Calculate the increase in entropy of 5 kg of water at 100^0C when it changes to vapour
Answers
Answer:
This question doesn’t specify the water’s final state (100 C vapor or liquid?) and assigns an incorrect value to liquid water’s specific heat ( “heat capacity”) - it’s 4180 J per kg, not mole
The liquid’s entropy change would be its heat capacity (Cp) times the natural log of the two absolute temperatures or 4.18 J/g degree K*18 g/mol *(ln*((273+100)/(273+90)= 2.0447 J/(K*mol)
For 10 kg (10000/18 moles) of water, that ΔS works out to 1136 J/K
Since it takes about 540 calories (or 4.18*540 J) to evaporate 1 gram of water at atmospheric pressure and all of that energy goes into increasing its entropy, that change would add another 60,500 (10,000*(4.18*540/373) J/K
Consequently if the water ends up as steam. its total entropy change would 1136+60500 or 61700 J/degree.
Explanation:
Answer: The change in entropy is 61700 j/degree.

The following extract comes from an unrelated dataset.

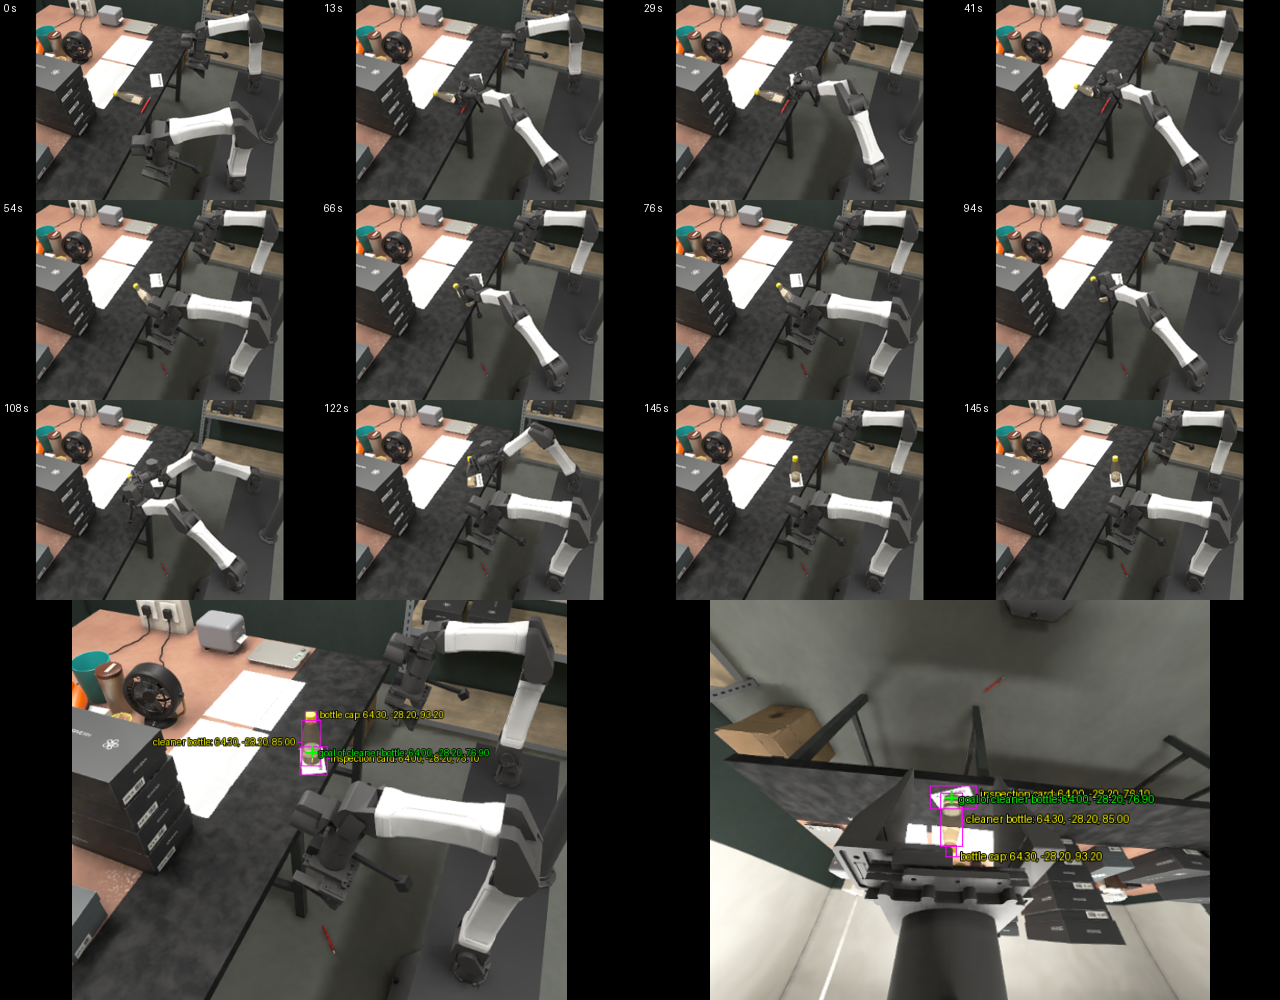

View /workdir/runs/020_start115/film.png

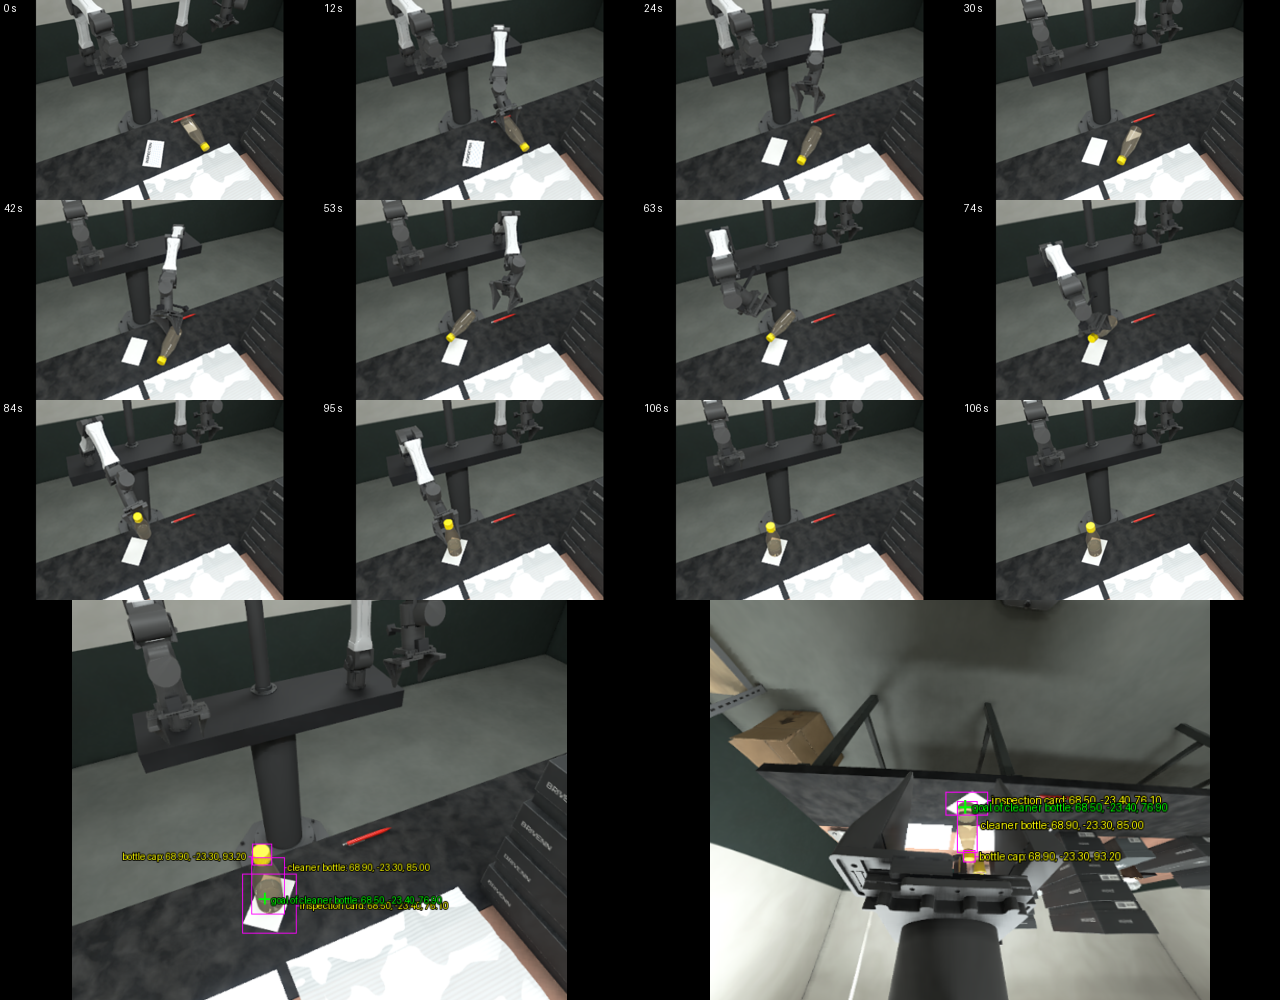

Explanation: The final state of the water at 100 C is not stated in this question (is it a liquid or vapour?). and gives the inaccurate estimate of 4180 J per kilogramme (not mole) for the specific heat of liquid water.
The heat capacity (Cp) times the natural logarithm of the two absolute temperatures, or 4.18 J/g degree K*18 g/mol *(ln*((273+100)/(273+90)= 2.0447 J/(K*mol)), would represent the liquid's entropy change.
S equals 1136 J/K for 10 kg (10000/18 moles) of water.
Since 1 gramme of water evaporates at atmospheric pressure using 540 calories (4.18*540 J), all of that energy is used to increase the entropy of the water, which results in an additional 60,500 (10,000*(4.18*540/373) J/K) of change.
As a result, if the water turns into steam. the change in entropy would be 61700 j/degree.